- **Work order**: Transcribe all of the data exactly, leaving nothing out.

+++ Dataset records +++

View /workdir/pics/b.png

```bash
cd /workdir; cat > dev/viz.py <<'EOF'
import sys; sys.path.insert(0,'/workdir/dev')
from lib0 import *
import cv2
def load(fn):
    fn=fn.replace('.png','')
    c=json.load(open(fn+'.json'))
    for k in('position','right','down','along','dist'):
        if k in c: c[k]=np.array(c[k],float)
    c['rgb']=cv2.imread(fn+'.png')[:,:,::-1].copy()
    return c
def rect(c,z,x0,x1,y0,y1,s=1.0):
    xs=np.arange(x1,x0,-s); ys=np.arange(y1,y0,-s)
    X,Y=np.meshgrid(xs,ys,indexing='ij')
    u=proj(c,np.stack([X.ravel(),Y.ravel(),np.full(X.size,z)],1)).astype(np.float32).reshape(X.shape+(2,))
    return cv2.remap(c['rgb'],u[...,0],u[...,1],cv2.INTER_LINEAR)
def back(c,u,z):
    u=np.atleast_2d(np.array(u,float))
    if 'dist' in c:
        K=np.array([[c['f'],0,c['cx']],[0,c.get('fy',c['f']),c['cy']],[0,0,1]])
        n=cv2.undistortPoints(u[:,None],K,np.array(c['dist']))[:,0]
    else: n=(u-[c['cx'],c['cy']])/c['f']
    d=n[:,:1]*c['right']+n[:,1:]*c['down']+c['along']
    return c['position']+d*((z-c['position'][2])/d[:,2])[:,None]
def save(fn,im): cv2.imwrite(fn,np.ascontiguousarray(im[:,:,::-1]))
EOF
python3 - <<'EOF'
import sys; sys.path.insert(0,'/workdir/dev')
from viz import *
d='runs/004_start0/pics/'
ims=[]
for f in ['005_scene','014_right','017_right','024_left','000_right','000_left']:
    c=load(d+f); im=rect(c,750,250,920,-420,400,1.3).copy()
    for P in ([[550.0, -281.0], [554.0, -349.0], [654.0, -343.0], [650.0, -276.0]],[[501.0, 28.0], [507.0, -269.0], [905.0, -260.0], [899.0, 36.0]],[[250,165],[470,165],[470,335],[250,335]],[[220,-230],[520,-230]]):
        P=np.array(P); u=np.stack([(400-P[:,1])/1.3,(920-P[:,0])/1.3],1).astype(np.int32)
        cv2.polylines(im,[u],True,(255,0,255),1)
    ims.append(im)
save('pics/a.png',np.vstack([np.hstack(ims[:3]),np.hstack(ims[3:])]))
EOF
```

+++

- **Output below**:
View /workdir/pics/b.png

```bash
cd /workdir; cat > dev/viz.py <<'EOF'
import sys; sys.path.insert(0,'/workdir/dev')
from lib0 import *
import cv2
def load(fn):
    fn=fn.replace('.png','')
    c=json.load(open(fn+'.json'))
    for k in('position','right','down','along','dist'):
        if k in c: c[k]=np.array(c[k],float)
    c['rgb']=cv2.imread(fn+'.png')[:,:,::-1].copy()
    return c
def rect(c,z,x0,x1,y0,y1,s=1.0):
    xs=np.arange(x1,x0,-s); ys=np.arange(y1,y0,-s)
    X,Y=np.meshgrid(xs,ys,indexing='ij')
    u=proj(c,np.stack([X.ravel(),Y.ravel(),np.full(X.size,z)],1)).astype(np.float32).reshape(X.shape+(2,))
    return cv2.remap(c['rgb'],u[...,0],u[...,1],cv2.INTER_LINEAR)
def back(c,u,z):
    u=np.atleast_2d(np.array(u,float))
    if 'dist' in c:
        K=np.array([[c['f'],0,c['cx']],[0,c.get('fy',c['f']),c['cy']],[0,0,1]])
        n=cv2.undistortPoints(u[:,None],K,np.array(c['dist']))[:,0]
    else: n=(u-[c['cx'],c['cy']])/c['f']
    d=n[:,:1]*c['right']+n[:,1:]*c['down']+c['along']
    return c['position']+d*((z-c['position'][2])/d[:,2])[:,None]
def save(fn,im): cv2.imwrite(fn,np.ascontiguousarray(im[:,:,::-1]))
EOF
python3 - <<'EOF'
import sys; sys.path.insert(0,'/workdir/dev')
from viz import *
d='runs/004_start0/pics/'
ims=[]
for f in ['005_scene','014_right','017_right','024_left','000_right','000_left']:
    c=load(d+f); im=rect(c,750,250,920,-420,400,1.3).copy()
    for P in ([[550.0, -281.0], [554.0, -349.0], [654.0, -343.0], [650.0, -276.0]],[[501.0, 28.0], [507.0, -269.0], [905.0, -260.0], [899.0, 36.0]],[[250,165],[470,165],[470,335],[250,335]],[[220,-230],[520,-230]]):
        P=np.array(P); u=np.stack([(400-P[:,1])/1.3,(920-P[:,0])/1.3],1).astype(np.int32)
        cv2.polylines(im,[u],True,(255,0,255),1)
    ims.append(im)
save('pics/a.png',np.vstack([np.hstack(ims[:3]),np.hstack(ims[3:])]))
EOF
```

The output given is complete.